TENTH COURT OF APPEALS

 

No. 10-95-202-CV

 

DAVID L. LANCE AND SHELLEY W. LANCE,

Appellants

v.

 

USAA INSURANCE COMPANY,

Appellee

 

From the 40th District Court

Ellis County, Texas

Trial Court # 52024

 

DISSENTING OPINION

 

I dissent because I believe that the jury's failure to find damages for past physical pain is so against the great weight and preponderance of the evidence that it clearly demonstrates bias. See Pool v. Ford Motor Co., 715 S.W.2d 629, 635 (Tex. 1986).

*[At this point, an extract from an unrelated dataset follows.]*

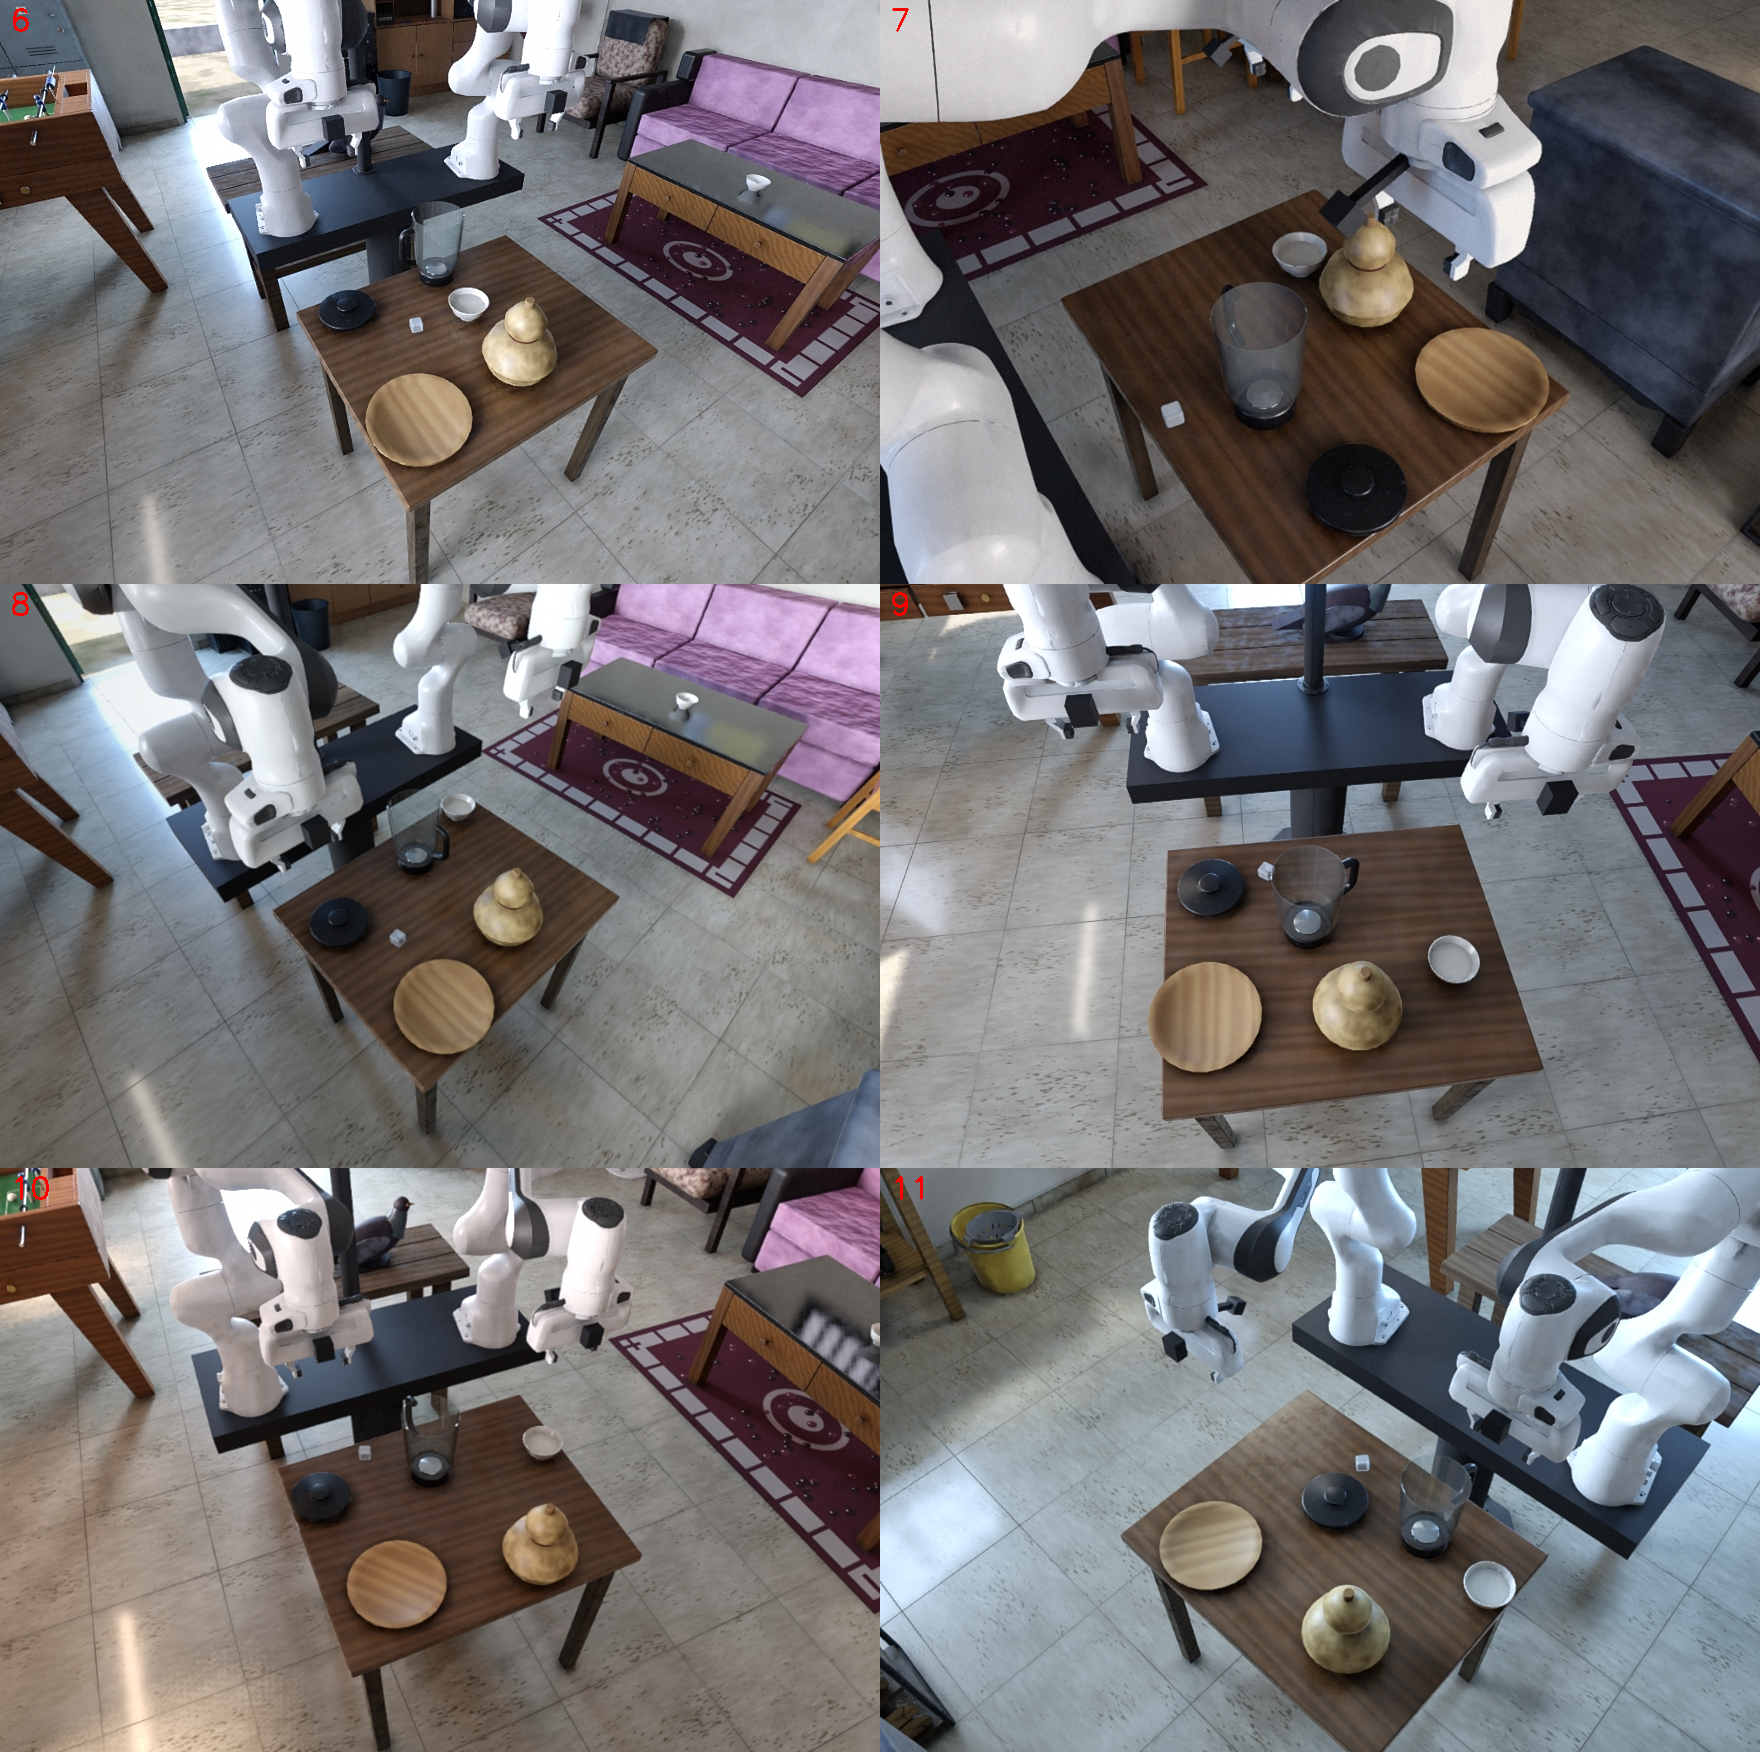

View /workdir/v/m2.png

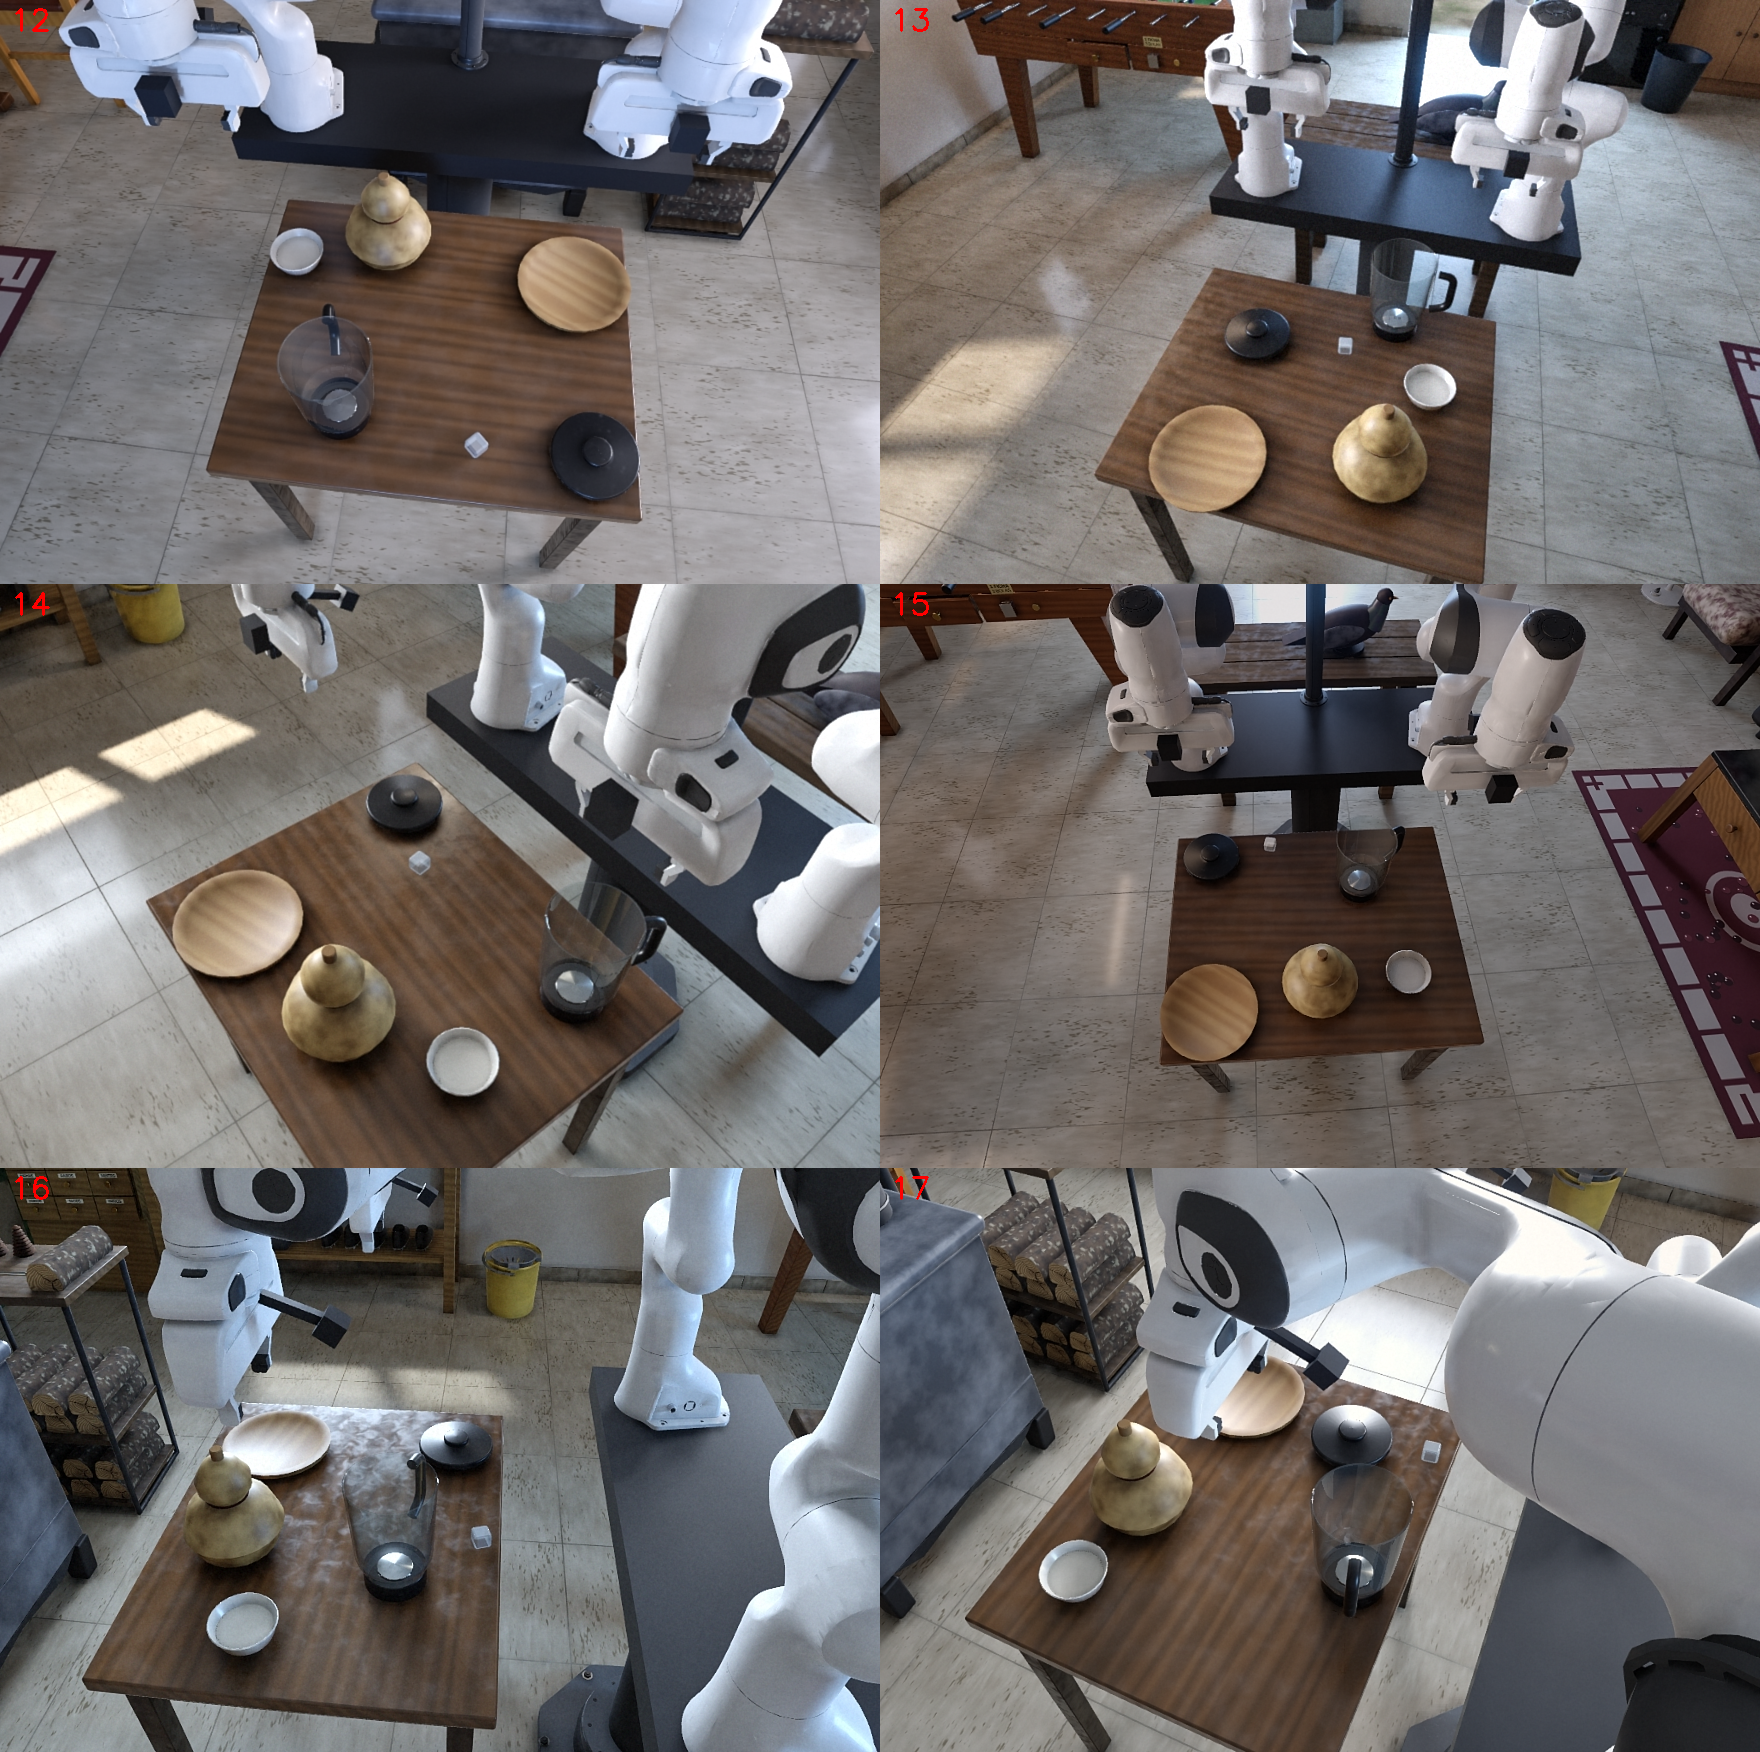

The jury determined that each party was 50% responsible for the collision of the vehicles. The jury then found that (1) Lance suffered no damages for physical pain and mental anguish or for lost earnings and (2) Shelly Lance suffered no damages for lost consortium. The jury was instructed in each question to consider both past and future damages. Without examining whether the jury acted within its authority in failing to find damages for physical pain in the future, for past or future mental anguish, for any lost earnings, or for past or future lost consortium, I believe that the evidence overwhelmingly shows that Lance suffered past physical pain, and thus the jury's failure to award any such damages demonstrates its bias against him. Id.

Lance testified without contradiction that as a result of the accident his left hand was bleeding and that glass had to be removed from it. He said that he hit the air bag, which was "not soft," and that his seat was "torqued totally out of kilter, twisting me from the front left down on impact, twisted, apparently my spinal area." The ambulance driver told him there was not enough room in the ambulance for him, so he asked the DPS officer at the scene to take him to the hospital. He said that during the ride to the hospital he "almost blacked out. I was not physically with it at the time." At the hospital, medical personnel removed the glass from his hand, gave him medication, ice packs, and a sling for his shoulder. He said that he wanted to be admitted to the hospital because he "was having problems in focusing and I was having problems with [a] headache at that time from my head." Nevertheless, he was treated and released.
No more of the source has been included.